Thermodynamics of the Formation and Vaporization of Melts in an Aluminum Telluride–Tellurium System

Abstract—The partial vapor pressure of tellurium over melts of an Al₂Te₃–Te system is calculated by multiplying the total pressures determined from the boiling points (isothermal variant) at 700–1200°C (973–1473 K) by the fraction of tellurium in the vapor phase. The partial pressure of the saturated vapor of aluminum telluride over melts of it with tellurium, and the partial and integral thermodynamic functions of the vaporization of aluminum telluride–tellurium melts, are calculated via numerical integration of the Gibbs–Duhem equation. It is found that the saturated vapor pressure of molten aluminum telluride corresponds to the dependence $\ln \,p_{{{\text{A}}{{{\text{l}}}_{2}}{\text{T}}{{{\text{e}}}_{3}}}}^{^\circ }[{\text{Pа}}] = 18.828 - 11\,865{{T}^{{ - 1}}}$. The thermodynamic functions of the formation of the Al₂Te₃–Te melts are calculated on the basis of the partial saturated vapor pressures of the components.
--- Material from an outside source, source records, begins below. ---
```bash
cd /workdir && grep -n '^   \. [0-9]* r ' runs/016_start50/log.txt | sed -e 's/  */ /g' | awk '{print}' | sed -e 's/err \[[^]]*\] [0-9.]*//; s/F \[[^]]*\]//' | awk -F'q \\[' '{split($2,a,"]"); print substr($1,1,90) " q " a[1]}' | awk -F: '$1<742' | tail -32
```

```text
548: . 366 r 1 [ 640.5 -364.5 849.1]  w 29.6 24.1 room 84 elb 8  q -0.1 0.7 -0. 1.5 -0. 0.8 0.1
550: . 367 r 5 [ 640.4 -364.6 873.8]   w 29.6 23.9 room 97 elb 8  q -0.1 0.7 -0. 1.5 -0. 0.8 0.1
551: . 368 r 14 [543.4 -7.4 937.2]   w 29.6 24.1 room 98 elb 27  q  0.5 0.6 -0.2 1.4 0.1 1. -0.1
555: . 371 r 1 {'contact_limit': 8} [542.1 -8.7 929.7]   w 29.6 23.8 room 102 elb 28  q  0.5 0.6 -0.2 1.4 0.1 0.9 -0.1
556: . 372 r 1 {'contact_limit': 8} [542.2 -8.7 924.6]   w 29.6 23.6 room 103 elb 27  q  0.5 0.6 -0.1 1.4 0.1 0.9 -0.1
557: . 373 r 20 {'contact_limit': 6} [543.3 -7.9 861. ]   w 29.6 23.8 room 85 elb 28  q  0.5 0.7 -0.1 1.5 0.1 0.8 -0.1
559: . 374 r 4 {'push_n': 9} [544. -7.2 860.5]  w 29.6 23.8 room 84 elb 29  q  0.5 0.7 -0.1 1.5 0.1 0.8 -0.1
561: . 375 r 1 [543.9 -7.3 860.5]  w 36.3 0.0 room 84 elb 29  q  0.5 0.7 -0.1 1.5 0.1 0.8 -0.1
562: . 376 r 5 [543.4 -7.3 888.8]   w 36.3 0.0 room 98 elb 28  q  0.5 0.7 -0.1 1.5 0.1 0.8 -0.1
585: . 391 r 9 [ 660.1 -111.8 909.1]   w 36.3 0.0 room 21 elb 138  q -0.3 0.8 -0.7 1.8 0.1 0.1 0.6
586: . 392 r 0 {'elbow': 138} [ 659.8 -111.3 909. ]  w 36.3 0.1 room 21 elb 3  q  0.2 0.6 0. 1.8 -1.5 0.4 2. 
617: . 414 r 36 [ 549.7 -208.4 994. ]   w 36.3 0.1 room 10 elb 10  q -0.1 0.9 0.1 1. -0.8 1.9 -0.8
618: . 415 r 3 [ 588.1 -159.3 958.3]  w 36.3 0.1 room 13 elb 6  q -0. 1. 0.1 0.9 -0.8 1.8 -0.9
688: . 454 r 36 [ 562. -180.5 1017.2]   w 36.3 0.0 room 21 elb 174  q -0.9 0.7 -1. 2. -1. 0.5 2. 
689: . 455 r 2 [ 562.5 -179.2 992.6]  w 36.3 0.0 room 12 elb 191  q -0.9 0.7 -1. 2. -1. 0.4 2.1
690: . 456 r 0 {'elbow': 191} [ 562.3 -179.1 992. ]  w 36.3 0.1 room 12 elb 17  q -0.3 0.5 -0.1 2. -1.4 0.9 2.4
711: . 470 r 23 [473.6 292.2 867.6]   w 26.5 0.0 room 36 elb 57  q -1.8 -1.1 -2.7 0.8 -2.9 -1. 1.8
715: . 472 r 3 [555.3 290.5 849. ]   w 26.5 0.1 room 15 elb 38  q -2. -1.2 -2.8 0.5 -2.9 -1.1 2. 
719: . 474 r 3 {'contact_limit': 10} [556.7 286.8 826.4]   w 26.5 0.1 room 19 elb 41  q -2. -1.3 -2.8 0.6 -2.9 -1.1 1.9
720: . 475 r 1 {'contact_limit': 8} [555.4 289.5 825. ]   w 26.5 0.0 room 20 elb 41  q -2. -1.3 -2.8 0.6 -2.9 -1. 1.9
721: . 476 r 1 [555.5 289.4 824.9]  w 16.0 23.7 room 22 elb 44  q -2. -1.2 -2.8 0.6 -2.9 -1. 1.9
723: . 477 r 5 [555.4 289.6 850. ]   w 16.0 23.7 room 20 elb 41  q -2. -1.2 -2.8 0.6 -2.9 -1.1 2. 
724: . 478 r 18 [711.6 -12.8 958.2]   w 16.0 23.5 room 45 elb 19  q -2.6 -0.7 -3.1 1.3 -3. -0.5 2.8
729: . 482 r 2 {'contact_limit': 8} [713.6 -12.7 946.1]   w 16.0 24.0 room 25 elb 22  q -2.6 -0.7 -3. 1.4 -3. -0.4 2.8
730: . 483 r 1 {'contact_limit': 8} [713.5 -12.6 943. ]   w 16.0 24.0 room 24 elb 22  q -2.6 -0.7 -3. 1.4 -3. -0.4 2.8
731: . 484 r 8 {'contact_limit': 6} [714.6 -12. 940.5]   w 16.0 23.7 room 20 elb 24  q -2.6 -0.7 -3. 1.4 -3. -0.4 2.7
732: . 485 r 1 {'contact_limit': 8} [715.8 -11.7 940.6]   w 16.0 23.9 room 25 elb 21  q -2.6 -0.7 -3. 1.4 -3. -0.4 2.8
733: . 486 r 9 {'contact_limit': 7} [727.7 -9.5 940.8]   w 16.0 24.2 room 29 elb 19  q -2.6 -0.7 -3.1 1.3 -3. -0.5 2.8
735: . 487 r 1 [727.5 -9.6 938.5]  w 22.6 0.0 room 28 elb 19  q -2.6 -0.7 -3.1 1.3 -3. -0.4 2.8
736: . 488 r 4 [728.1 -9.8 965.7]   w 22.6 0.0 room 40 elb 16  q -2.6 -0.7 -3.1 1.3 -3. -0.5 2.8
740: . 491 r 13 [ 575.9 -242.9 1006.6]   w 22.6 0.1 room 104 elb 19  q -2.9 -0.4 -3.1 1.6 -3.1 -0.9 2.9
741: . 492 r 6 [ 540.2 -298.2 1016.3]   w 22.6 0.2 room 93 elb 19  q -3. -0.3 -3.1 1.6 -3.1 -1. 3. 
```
The formation of alloys is accompanied by an increase in the degree of system disordering in the range of hypoeutectic Te concentrations with a maximum of 5.8 J/(mol K) around 74 at % Te, and by slight ordering in hypereutectic alloys (−1.3 J/(mol K)). The formation of alloys based on Al₂Te₃ is accompanied by heat absorption with a maximum of +4.22 kJ/mol around 70 at % Te, and by an exothermic effect of −6.35 kJ/mol for tellurium-based melts around ~94 at % Te. The location of the boundaries of the regions of vapor–liquid equilibrium indicates the distillation separation of the Al₂Te₃–Te system into tellurium and aluminum telluride is impossible with only one operation of vacuum distillation, since rarefaction lowers the coefficient of separation of Al₂Te₃ and Te.